App Engine Usage Fees

On App Engine, the primary consumption is Datastore Reads.

To minimize App Engine usage fees, users should restrict access to the ODK Aggregate website and NOT keep browser windows open on the submissions tab. That tab is refreshed every 6 seconds if the user is actively doing work, or slightly less frequently if they are not. At the default display of 100 submissions (a minimum of 100 Reads), that can quickly add up. Keep in mind that every select-one or select-multiple question incurs an additional Read (one for each value stored). And images incur a minimum of 10 Reads. Every 200 questions in your survey costs an additional Read, and each repeat group also costs a Read for each filled-in repeat in that group.
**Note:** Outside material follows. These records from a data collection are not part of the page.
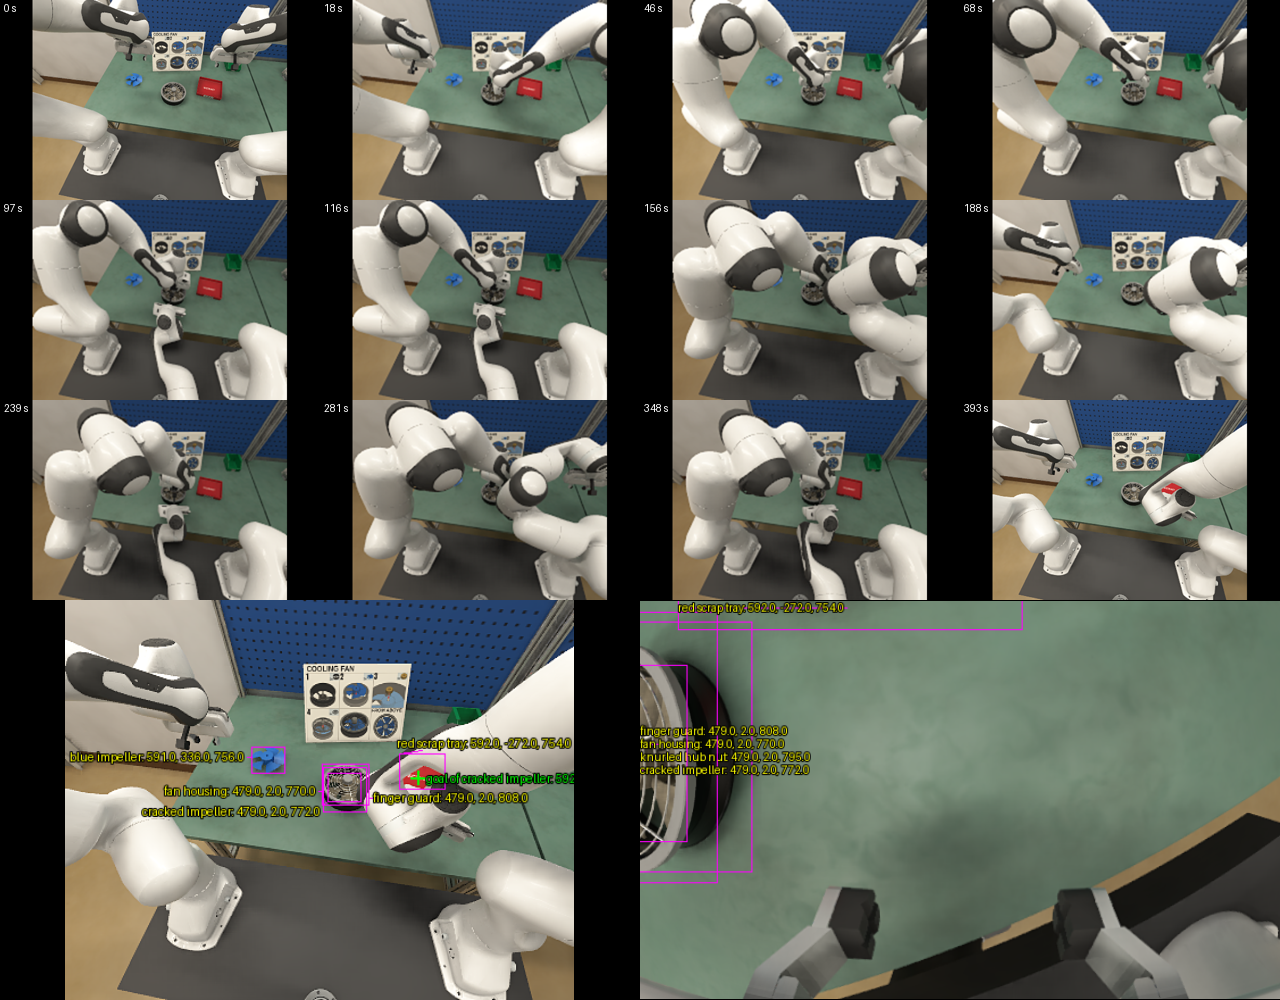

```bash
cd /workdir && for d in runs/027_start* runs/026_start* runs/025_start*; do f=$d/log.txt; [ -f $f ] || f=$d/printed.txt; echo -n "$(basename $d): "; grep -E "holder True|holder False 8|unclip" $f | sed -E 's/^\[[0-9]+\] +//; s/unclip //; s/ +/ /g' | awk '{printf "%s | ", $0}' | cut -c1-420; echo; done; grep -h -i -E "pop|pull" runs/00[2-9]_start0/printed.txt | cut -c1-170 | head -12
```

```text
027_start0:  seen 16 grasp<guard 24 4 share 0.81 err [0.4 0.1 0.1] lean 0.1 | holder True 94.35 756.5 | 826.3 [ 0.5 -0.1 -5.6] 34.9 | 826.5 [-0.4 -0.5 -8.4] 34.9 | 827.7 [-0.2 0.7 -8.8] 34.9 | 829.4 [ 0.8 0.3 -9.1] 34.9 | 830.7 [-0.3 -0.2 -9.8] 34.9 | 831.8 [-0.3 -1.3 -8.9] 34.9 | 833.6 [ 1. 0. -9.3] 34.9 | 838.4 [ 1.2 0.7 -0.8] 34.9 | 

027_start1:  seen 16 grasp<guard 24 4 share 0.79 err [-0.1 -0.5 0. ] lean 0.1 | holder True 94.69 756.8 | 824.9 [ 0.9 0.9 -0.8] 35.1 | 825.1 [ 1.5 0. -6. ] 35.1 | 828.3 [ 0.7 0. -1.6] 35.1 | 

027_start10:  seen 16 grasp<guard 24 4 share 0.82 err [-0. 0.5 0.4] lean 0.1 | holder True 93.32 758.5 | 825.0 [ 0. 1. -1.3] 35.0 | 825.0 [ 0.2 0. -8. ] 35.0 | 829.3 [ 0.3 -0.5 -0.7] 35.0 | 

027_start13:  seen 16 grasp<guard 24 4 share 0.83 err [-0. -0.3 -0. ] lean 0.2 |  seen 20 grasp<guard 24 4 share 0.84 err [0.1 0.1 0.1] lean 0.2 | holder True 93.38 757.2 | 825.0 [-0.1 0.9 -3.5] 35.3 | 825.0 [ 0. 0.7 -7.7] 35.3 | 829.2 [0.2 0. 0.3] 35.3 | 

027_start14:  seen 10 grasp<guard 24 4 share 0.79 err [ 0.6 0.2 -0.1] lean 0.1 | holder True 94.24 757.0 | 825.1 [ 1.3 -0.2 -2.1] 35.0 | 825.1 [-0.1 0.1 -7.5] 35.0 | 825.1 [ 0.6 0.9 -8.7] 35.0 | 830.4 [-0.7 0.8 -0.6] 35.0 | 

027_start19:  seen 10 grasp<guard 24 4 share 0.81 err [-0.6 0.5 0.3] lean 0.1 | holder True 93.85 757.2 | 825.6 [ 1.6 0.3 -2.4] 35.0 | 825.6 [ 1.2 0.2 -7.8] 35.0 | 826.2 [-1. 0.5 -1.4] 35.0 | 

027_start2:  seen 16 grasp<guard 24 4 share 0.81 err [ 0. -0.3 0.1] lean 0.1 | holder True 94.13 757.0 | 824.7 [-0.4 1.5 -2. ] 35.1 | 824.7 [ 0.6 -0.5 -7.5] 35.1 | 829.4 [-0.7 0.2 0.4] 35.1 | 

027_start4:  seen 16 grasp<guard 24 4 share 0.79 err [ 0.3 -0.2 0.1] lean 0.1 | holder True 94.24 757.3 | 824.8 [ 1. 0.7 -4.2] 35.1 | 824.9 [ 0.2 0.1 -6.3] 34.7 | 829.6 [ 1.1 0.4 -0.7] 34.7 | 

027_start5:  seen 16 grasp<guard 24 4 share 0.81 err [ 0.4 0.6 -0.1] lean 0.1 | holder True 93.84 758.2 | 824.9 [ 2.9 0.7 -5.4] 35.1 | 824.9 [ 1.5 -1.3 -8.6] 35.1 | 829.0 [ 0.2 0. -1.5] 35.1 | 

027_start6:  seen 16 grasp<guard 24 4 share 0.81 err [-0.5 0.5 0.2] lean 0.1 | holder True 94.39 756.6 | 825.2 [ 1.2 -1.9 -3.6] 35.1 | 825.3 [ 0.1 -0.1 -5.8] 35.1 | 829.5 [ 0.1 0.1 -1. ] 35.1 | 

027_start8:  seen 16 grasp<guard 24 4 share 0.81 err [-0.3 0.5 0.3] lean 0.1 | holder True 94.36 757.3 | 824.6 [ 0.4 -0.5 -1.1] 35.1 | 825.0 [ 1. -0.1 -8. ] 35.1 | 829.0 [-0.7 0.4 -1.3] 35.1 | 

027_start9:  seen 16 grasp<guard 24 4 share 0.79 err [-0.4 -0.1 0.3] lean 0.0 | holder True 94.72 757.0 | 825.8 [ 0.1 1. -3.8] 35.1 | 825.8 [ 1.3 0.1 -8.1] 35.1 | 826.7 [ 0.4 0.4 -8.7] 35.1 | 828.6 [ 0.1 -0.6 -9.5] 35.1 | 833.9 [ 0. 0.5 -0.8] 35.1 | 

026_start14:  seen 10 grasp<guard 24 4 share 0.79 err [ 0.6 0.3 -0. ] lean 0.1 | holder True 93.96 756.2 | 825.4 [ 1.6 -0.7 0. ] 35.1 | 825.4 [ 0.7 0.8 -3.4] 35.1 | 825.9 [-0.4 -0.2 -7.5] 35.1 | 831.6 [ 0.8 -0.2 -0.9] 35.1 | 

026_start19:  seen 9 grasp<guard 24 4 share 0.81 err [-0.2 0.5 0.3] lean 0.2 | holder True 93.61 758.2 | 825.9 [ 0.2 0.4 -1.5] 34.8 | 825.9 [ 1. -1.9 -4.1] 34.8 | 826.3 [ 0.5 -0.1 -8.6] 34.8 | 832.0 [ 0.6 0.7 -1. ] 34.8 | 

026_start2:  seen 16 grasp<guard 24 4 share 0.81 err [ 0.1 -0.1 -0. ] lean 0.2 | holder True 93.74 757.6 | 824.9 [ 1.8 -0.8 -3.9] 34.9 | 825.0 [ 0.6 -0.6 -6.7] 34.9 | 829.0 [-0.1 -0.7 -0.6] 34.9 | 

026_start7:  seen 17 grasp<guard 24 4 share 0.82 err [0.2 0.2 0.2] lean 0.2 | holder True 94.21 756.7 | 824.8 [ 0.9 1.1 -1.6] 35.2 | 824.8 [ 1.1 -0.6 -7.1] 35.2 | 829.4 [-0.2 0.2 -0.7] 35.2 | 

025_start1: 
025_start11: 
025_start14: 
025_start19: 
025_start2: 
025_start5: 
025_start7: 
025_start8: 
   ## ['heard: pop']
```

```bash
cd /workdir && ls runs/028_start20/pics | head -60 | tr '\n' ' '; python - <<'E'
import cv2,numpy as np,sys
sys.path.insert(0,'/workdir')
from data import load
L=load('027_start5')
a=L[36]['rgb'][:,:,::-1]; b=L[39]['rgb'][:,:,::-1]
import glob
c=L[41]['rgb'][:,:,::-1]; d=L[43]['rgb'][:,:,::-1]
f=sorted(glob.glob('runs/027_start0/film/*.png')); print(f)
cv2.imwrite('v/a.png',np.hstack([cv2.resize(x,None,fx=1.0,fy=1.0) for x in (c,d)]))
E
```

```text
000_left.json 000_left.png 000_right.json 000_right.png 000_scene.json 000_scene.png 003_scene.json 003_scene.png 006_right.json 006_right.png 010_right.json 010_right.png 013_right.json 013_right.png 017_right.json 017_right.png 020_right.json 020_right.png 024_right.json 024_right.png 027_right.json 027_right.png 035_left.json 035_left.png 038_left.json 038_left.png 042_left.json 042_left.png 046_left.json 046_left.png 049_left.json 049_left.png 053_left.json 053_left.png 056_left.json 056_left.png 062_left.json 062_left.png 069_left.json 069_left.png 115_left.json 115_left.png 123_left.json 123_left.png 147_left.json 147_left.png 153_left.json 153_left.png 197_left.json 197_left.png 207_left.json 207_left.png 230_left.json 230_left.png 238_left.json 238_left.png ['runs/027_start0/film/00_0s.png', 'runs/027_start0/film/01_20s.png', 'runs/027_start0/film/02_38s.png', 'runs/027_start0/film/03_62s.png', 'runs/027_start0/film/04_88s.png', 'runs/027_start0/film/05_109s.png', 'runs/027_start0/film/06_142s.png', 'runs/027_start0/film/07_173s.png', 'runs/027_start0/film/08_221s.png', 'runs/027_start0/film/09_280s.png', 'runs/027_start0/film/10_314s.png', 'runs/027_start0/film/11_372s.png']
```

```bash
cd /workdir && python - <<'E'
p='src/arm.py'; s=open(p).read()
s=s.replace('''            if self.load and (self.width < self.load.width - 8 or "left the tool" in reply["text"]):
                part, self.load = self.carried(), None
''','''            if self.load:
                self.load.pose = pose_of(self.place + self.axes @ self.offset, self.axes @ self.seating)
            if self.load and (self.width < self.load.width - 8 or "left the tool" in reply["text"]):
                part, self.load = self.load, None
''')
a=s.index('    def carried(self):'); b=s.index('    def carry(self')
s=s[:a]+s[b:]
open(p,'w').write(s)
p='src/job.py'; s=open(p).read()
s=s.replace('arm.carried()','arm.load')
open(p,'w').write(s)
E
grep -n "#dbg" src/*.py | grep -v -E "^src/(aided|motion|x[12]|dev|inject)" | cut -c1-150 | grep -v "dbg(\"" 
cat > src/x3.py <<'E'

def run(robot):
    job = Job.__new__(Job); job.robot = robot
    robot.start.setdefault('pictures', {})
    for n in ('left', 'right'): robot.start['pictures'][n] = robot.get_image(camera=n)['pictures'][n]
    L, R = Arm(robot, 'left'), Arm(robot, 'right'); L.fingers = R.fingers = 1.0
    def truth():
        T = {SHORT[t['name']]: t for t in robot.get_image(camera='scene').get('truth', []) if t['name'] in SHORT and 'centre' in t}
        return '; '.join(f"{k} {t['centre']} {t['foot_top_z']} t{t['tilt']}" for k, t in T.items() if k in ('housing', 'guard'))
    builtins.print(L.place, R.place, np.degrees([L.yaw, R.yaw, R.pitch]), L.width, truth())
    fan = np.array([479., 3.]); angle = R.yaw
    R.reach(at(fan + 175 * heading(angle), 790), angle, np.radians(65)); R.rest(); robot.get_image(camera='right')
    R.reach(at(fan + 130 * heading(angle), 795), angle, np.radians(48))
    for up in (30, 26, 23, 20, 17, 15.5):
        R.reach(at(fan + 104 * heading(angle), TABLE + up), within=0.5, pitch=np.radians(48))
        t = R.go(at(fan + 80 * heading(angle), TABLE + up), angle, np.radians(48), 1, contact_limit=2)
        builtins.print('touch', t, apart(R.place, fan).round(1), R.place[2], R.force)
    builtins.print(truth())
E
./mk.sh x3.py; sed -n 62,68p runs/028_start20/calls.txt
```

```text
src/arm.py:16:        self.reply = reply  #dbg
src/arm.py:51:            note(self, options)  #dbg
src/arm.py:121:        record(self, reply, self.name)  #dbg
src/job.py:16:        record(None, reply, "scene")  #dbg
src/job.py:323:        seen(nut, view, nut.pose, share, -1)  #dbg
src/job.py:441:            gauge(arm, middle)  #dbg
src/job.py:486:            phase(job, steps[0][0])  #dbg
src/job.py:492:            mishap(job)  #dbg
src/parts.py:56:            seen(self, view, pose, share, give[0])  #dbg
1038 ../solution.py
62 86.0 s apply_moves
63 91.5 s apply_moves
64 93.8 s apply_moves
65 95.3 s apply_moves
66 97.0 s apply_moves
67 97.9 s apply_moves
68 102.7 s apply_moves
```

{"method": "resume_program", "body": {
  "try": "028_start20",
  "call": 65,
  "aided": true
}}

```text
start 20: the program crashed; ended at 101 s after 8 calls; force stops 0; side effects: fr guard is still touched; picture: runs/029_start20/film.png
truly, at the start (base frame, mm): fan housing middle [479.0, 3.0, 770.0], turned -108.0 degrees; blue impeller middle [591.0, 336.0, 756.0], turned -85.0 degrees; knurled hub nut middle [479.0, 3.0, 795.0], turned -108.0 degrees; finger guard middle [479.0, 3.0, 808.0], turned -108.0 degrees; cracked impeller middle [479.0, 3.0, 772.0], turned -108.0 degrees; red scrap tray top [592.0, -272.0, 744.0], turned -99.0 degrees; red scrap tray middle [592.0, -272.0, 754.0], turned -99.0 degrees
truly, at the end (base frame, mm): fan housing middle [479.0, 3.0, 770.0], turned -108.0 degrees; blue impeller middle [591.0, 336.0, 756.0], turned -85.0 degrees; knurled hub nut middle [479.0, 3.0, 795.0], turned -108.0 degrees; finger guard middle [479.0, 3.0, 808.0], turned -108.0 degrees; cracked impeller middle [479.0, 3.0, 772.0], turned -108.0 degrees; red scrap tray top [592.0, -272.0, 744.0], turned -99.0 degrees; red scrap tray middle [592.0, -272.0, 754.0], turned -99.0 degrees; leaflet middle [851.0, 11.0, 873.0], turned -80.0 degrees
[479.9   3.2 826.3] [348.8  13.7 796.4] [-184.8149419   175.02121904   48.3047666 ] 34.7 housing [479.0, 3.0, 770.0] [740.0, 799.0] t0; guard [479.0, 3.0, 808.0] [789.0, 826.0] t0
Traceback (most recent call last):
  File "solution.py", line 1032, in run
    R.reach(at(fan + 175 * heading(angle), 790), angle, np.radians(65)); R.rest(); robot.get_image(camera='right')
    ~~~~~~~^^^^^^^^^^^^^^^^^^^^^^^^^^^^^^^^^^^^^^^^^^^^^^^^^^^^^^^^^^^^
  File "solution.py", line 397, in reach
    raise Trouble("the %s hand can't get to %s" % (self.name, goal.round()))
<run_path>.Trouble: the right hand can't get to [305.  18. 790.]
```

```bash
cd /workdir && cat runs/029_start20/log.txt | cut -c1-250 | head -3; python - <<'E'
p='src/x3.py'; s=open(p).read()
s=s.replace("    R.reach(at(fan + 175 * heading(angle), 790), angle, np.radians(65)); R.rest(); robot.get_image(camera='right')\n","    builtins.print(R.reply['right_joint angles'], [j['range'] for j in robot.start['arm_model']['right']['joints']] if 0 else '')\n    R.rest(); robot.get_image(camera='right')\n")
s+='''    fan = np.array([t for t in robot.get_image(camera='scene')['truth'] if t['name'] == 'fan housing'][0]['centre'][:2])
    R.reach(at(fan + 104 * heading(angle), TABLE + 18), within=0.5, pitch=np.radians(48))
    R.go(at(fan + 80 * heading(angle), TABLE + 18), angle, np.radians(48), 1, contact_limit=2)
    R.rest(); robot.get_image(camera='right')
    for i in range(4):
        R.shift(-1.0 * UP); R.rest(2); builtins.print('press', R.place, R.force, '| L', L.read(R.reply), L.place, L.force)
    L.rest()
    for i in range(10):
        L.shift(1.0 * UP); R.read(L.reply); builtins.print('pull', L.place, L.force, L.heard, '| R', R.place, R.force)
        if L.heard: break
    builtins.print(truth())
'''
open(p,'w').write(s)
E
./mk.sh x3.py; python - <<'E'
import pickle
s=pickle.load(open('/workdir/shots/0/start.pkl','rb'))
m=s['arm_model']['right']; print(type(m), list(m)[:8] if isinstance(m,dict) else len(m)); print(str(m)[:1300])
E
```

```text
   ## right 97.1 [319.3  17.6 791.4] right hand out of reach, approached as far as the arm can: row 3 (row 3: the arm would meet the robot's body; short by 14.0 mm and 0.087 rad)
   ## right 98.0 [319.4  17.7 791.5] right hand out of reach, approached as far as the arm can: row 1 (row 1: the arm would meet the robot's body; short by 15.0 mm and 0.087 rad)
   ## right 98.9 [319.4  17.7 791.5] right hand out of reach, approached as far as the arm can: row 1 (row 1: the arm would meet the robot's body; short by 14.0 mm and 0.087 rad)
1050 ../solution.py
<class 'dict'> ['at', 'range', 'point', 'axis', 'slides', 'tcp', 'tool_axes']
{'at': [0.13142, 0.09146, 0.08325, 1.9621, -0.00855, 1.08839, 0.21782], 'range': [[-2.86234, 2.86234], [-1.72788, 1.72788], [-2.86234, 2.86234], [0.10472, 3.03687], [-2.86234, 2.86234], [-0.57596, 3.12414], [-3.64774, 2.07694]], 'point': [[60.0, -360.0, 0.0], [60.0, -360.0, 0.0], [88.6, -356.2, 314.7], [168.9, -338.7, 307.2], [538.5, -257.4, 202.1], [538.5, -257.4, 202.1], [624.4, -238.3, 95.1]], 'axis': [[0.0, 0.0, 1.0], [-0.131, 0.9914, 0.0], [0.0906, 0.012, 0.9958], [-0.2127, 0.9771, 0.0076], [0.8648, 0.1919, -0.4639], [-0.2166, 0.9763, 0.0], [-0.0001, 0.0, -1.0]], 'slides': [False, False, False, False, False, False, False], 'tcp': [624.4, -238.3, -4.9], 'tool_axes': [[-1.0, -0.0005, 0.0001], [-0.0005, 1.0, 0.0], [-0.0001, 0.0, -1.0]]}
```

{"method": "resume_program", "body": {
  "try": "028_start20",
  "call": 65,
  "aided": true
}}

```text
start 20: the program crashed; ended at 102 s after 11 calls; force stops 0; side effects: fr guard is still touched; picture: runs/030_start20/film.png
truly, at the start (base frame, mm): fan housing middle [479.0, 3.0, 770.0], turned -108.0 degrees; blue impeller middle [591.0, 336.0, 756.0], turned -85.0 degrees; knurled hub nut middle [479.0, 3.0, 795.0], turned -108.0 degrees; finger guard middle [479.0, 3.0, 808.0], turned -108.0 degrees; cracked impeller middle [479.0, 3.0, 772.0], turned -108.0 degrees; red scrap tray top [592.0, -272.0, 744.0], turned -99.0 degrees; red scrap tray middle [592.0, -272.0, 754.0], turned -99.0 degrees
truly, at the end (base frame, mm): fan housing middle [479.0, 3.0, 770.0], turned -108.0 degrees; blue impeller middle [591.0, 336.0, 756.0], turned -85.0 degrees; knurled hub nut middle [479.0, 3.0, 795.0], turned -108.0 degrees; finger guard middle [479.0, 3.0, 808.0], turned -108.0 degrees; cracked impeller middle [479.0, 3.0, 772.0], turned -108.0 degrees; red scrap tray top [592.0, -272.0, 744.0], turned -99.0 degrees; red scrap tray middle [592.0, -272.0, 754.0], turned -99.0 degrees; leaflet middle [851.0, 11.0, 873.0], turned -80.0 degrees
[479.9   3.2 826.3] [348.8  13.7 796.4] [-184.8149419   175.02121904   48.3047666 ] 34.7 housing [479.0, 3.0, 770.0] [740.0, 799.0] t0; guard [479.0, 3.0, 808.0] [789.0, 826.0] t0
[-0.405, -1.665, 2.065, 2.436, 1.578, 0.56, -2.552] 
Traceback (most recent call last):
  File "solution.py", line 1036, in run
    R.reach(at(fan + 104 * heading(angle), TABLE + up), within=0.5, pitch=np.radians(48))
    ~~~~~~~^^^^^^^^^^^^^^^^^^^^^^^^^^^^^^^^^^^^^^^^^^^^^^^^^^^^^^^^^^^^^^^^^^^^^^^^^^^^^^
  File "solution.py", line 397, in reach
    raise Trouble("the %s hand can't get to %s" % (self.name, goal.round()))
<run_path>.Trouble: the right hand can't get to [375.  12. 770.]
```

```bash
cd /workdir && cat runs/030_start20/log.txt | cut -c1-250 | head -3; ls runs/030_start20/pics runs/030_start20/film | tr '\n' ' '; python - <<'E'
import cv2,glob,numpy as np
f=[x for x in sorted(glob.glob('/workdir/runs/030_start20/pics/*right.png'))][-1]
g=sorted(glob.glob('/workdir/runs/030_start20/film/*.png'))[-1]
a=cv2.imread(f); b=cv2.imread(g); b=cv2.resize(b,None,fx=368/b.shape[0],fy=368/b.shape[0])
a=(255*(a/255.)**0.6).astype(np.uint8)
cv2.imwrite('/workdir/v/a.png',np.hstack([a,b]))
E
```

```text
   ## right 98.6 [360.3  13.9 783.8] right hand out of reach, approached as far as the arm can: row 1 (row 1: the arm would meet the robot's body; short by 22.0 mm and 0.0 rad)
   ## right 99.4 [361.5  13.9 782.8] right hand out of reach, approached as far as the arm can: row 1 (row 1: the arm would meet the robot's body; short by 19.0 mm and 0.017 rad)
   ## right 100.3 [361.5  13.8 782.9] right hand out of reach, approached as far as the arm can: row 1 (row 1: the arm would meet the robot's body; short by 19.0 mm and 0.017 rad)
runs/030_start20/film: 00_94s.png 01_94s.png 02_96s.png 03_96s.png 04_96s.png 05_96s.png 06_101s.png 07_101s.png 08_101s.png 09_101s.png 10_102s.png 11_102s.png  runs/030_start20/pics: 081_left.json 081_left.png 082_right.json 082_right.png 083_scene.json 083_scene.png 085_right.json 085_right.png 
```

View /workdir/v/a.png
For example, if your survey has 500 questions, with a repeat group containing an additional 300 questions, and the typical survey has 4 filled-in repeats, then the cost to display the Submissions tab is a minimum of 100*( (500 questions in chunks of 200 per Read = 3) + 4*(300 questions in chunks of 200 per Read = 2) ) = 100 * (3 + 4*2) ) = 100 * 11 = 1100 Reads with each refresh of the Submissions tab. At this rate, the free quota would be exceeded within 5 minutes! And this survey did not contain any select-one or select-multiple questions, or any audio, video or image captures, all of which would require more Reads.

Also, it is generally more efficient to use ODK Briefcase to generate CSV files than to use ODK Aggregate, as ODK Briefcase will use the locally-cached data to generate the CSV files.

With larger datasets, there are two modes of operation:

  1. ODK Aggregate retains the full dataset. In this mode, it is slightly more efficient to Pull data to your local computer then immediately Push it back up. This sets some internal tracking logic within ODK Briefcase so that the next Pull is somewhat more efficient (the Push just verifies that what you have locally matches the content on ODK Aggregate).
  2. ODK Aggregate retains only a portion of the dataset. In this mode, the user periodically uses the Purge button on the Forms Management / Submissions Admin tab to remove older data collection records. In this mode, you would never Push data up to ODK Aggregate, as that would restore the purged data.

Finally, when minimizing usage, setting up a single publisher to, e.g., Fusion Tables, and doing your data analysis and review on that platform will be most cost effective. You can export CSVs from that platform, should you wish to avoid using ODK Briefcase.